Thanks for all he help guys :)

So I went to cut the glue around the inner lens and the whole crystal ended up coming out. (with the lens)
I also found that my LD+ connection has been broken, and after inspection of the diode (THE DIODE DID NOT HAVE POWER TO IT) I noticed that one half of it was a lighter color than the other half; one side was perfectly clear, and the other side was more whiteish.

At any rate, even with al of these problems, when I place the crystal above the diode and press the button, it still does the same thing. It temporarily powers up (depending on where I place the crystal) and quickly dies down.

I'll re-solder the LD+, but can anyone tell me if anything I mentioned sounds like it could be the culprit of the problem?
 





Ace82 said:
Check out the photo of the DX Wish 5mw laser.  See the orange and green wires?  That is where the IR filter is soldered.  

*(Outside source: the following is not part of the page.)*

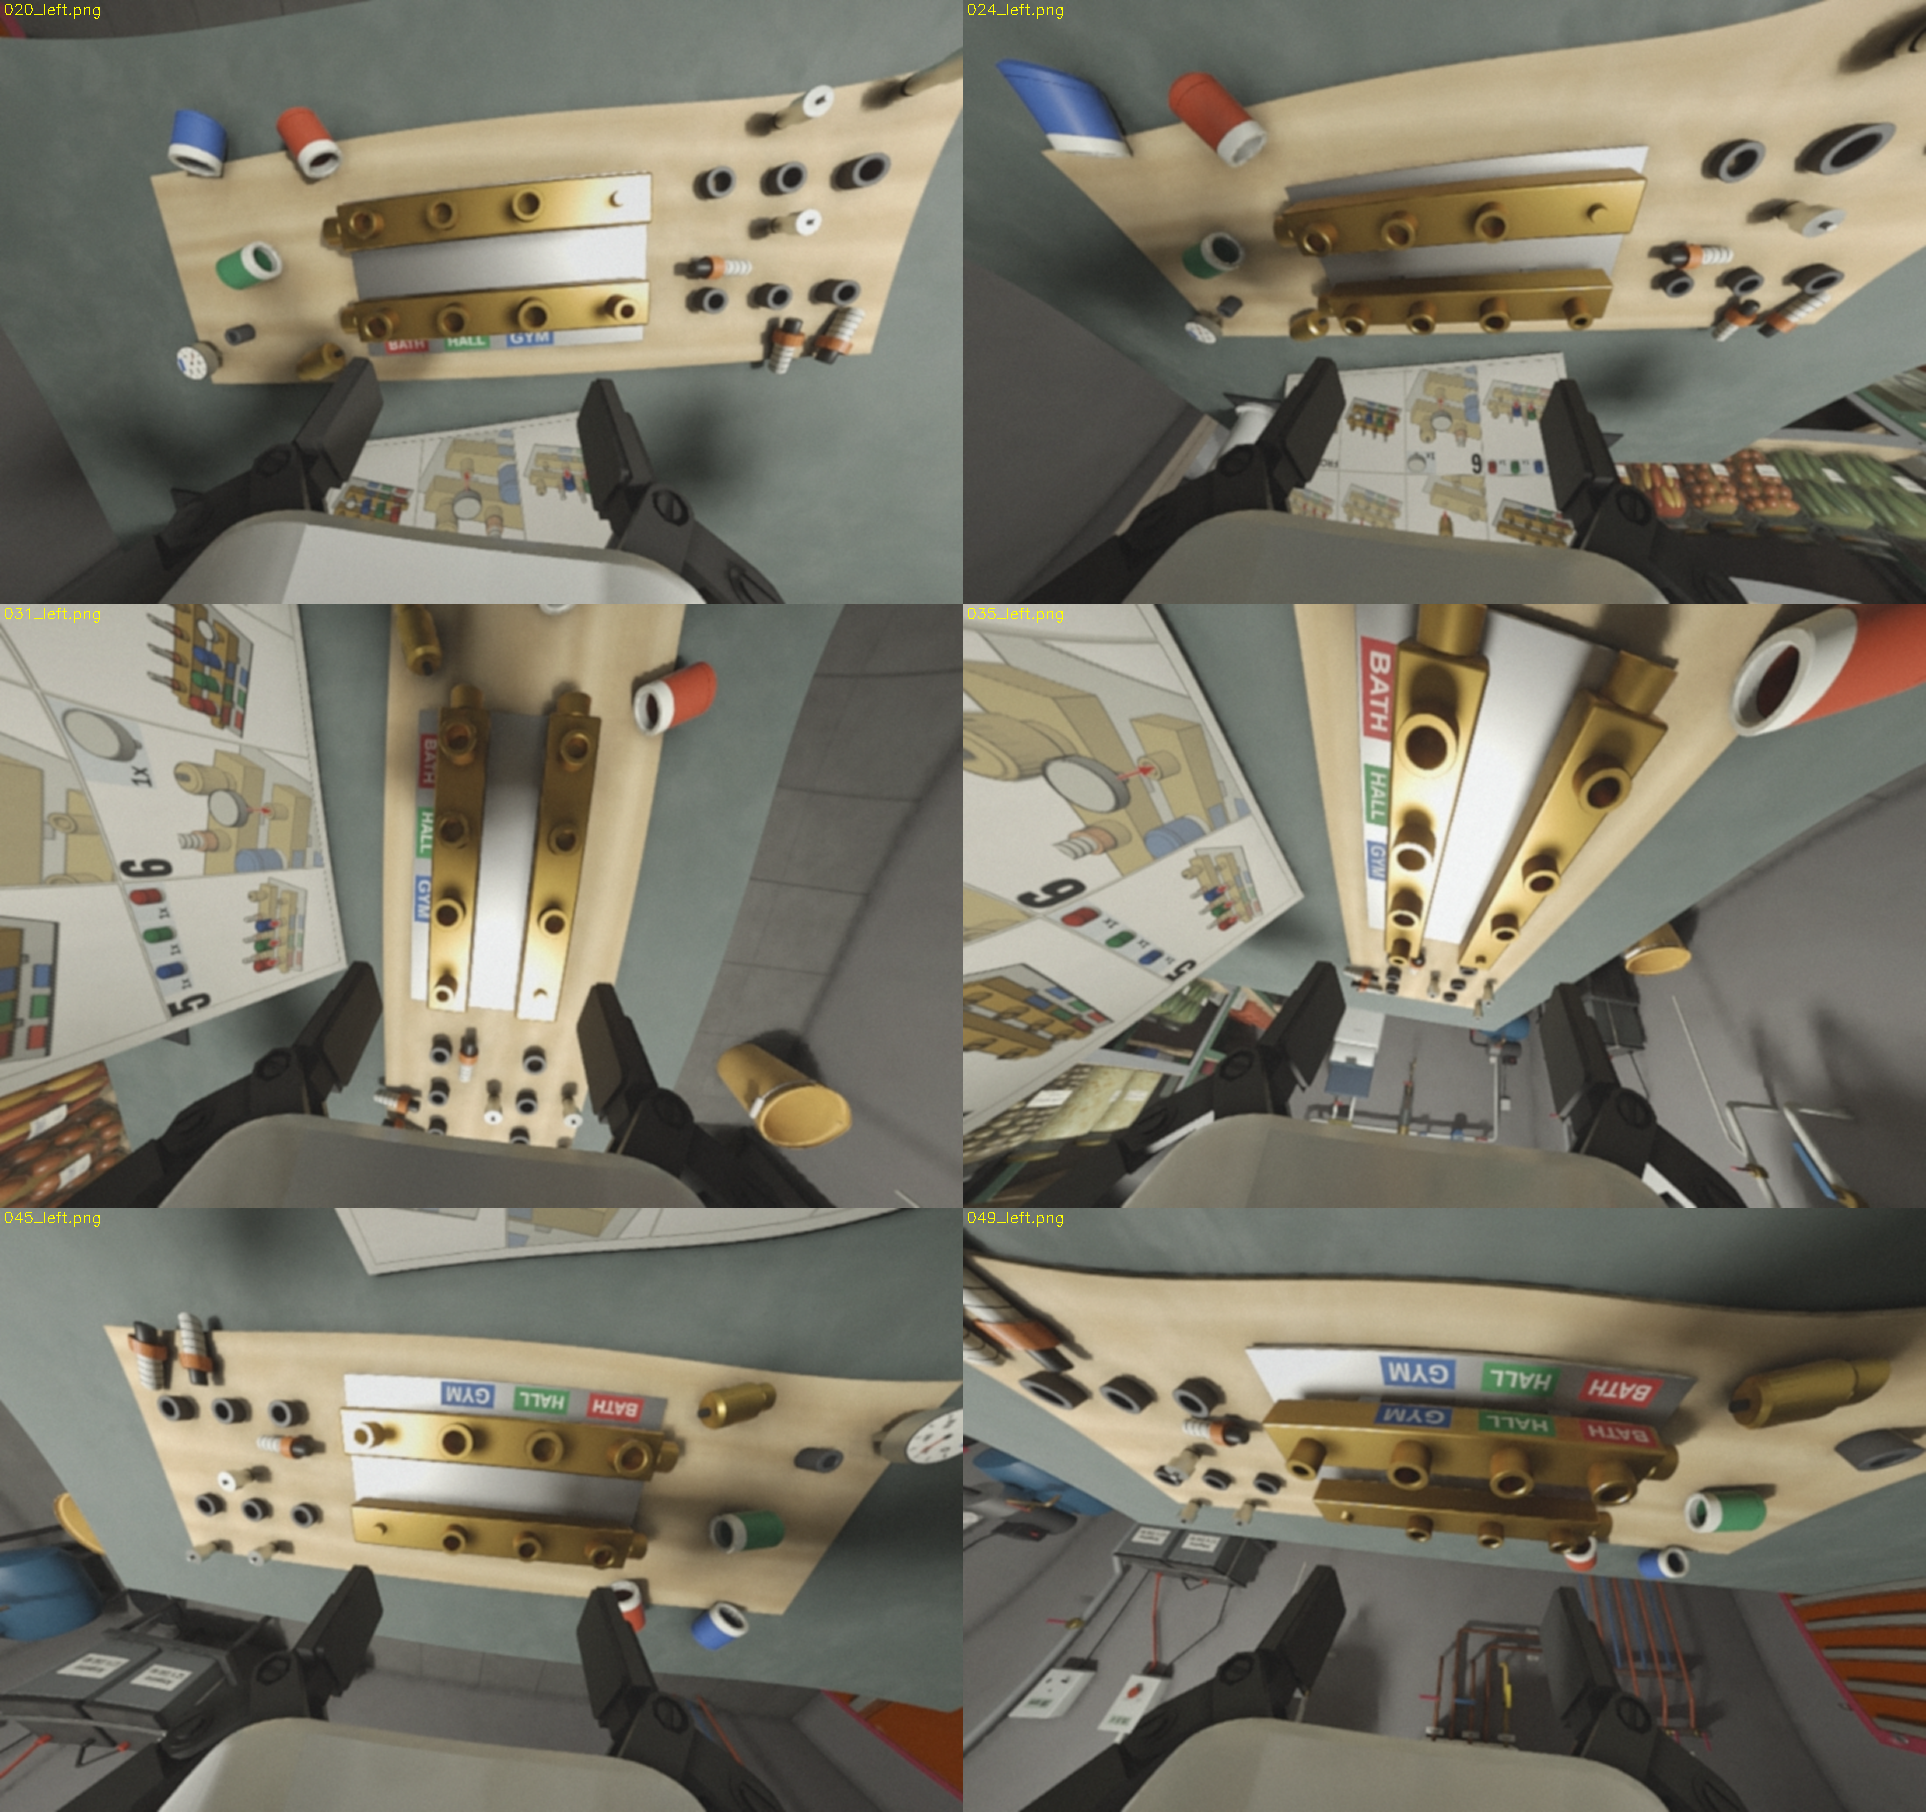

No, actually it is the wires for the powersensor that is mounted after the optics assembly. An IR-filter is a passive piece of brown/black glass that blocks infrared light but lets green light through.
On some DX-lasers the reflector for the powersensor might be the same as the IR-filter, it is set at an angle so some of the light is reflected at the sensor.
 
Well, a loose connection to the LD sounds like the problem to me ;)

You could have discoverd that by just looking at current from the batteries... i hope you'll be able to re-assemble the optics properly.

The crystal should have different pieces - its actually 2 crystals glued together. One is a solid state 1064 nm laser, the other a frequency doubler to 532nm.
 
the thing i'm seeing here is that if you are still seeing that dim red light - that's IR from your pump diode which means that it's working fine, you can try resoldering the pins but if that doesn't help then it's your crystals. just try moving them around randomly while the power is on and see if you can restore the green output. If not your crystals may be bad
 
The problem with these things is that bad connections are often intermittent, and usually still conduct to some degree. If you run the pump at half its normal current, it'll still pump just file and visibly, but there will not be enugh power for the doubling process to be efficient.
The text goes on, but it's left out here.